Exercise is good for you, this we know. It helps build muscle, burn fat and make us all into happier, healthier people. But long before you start looking the way you want, there are other hidden, more immediate, molecular and immunological changes taking place inside your cells. Changes which could be responsible for protecting us from heart disease, high blood pressure, type 2 diabetes – and even stave off old age and cancer.
You may think that “molecular” changes may not be that much of a big deal. Surely it is fat loss and muscle gain that are the best outcomes of exercise? Actually molecular changes affect the way genes and proteins are controlled inside cells. Genes can become more or less active, while proteins can be rapidly modified to function differently and carry out tasks such as moving glucose into cells more efficiently, or protect cells from harmful toxins.
Type 2 diabetes causes all kinds of health problems, including cardiovascular disease, high blood pressure, blindness, kidney failure and nerve damage, and may lead to limb amputation. The underlying cause is the development of a heightened inflammatory state in the body’s tissue and cells. This damages cells and can eventually lead to insulin resistance and, ultimately, type 2 diabetes.
The main risk factors for type 2 diabetes include obesity, a poor diet and a sedentary lifestyle. However, we have found that even low intensity exercise, such as brisk walking, can increase the body’s insulin sensitivity. This means that people at risk of developing diabetes become less prone because they are able to metabolise glucose more efficiently.

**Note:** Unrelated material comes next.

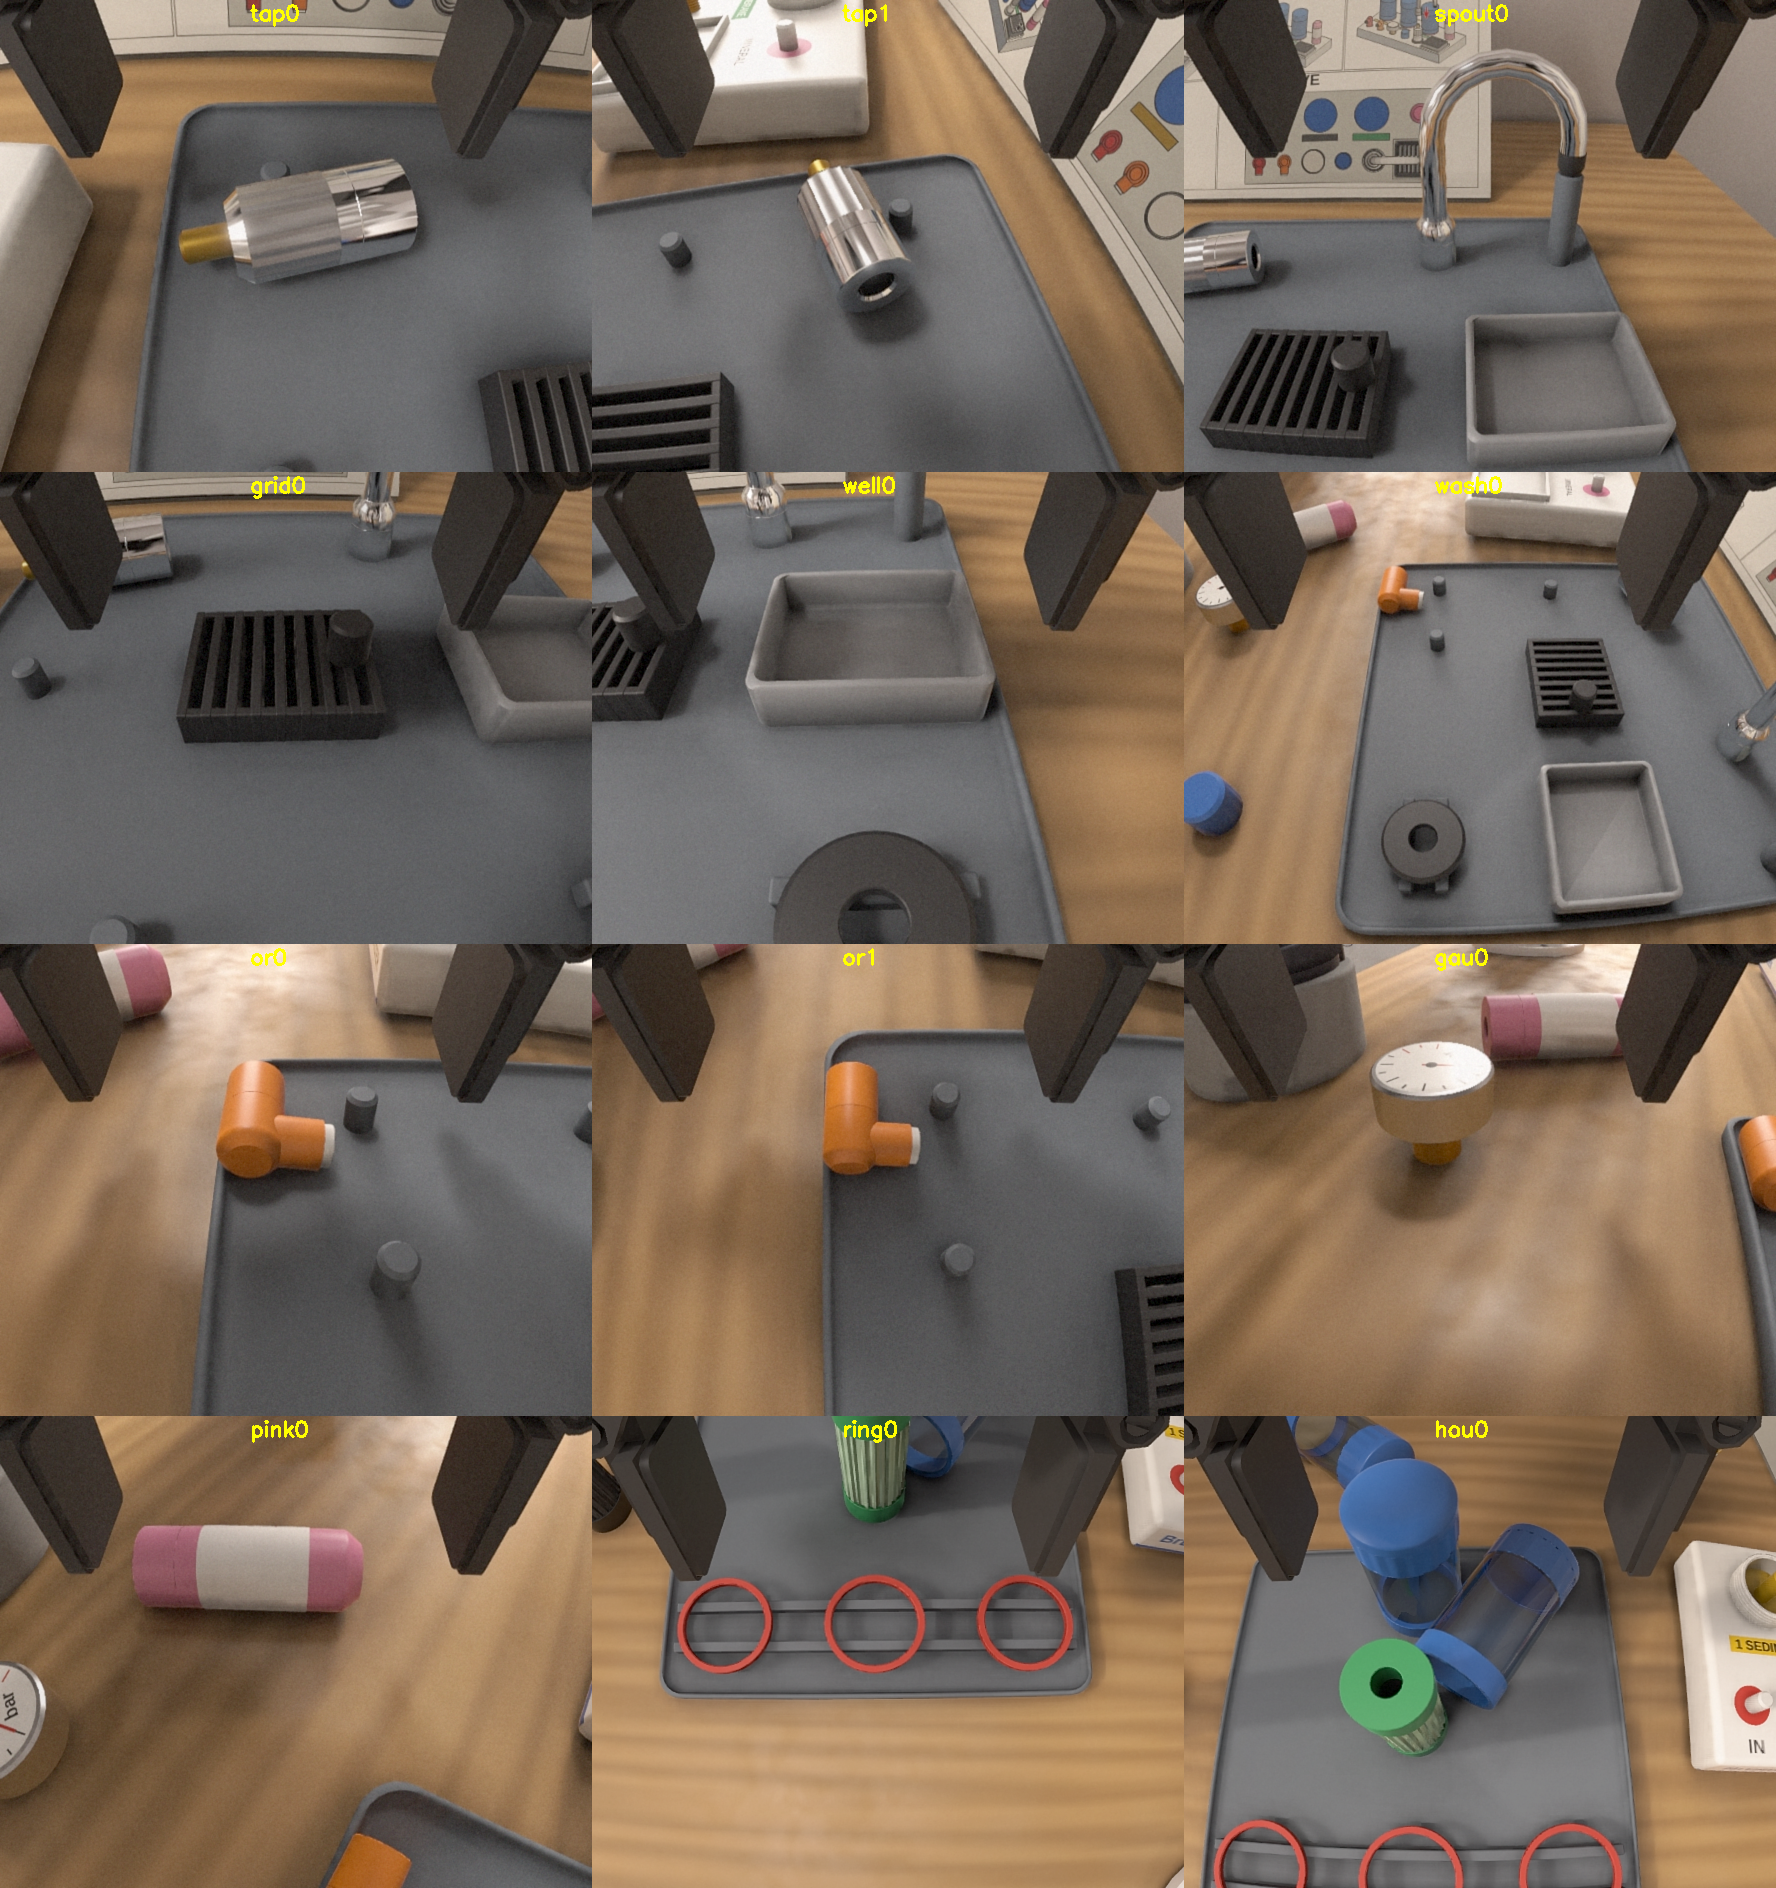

In our study, we asked 20 sedentary people who were at risk of developing diabetes to walk briskly for 45 minutes, three times a week, for eight weeks. Although there was no change in their weight, blood pressure or cholesterol level, on average each participant lost a significant six centimetres from their waist circumference. And, more importantly, there was a reduction in their diabetic risk.
Immune system benefits
Interestingly, there were also exercise-induced changes in the participants’ monocytes – an important immune cell that circulates in the bloodstream. This led to a reduction in the body’s inflammatory state, one of the main risks for type 2 diabetes.
When our body is under attack from foreign invaders such as microbes, immune cells such as monocytes change into “microbe-eating” macrophages. Their main function is to fight infection in our tissues and lungs. There are two main types of macrophages, M1 and M2. M1 macrophages are associated with pro-inflammatory responses and are necessary for aggressively fighting off infections. However, in obese people who do not exercise, these cells become active even in the absence of infection. This can lead to an unwanted, heightened inflammatory condition which may “trigger” diabetes.
On the other hand, M2 macrophages play a role in “switching-off” inflammation and are instrumental in “damping-down” the more aggressive M1s. So a healthy balance of M1 and M2 macrophages is crucial to maintain an optimal immune response for fighting infections – and it may help prevent the heightened inflammatory condition which comes from lack of exercise and obesity too.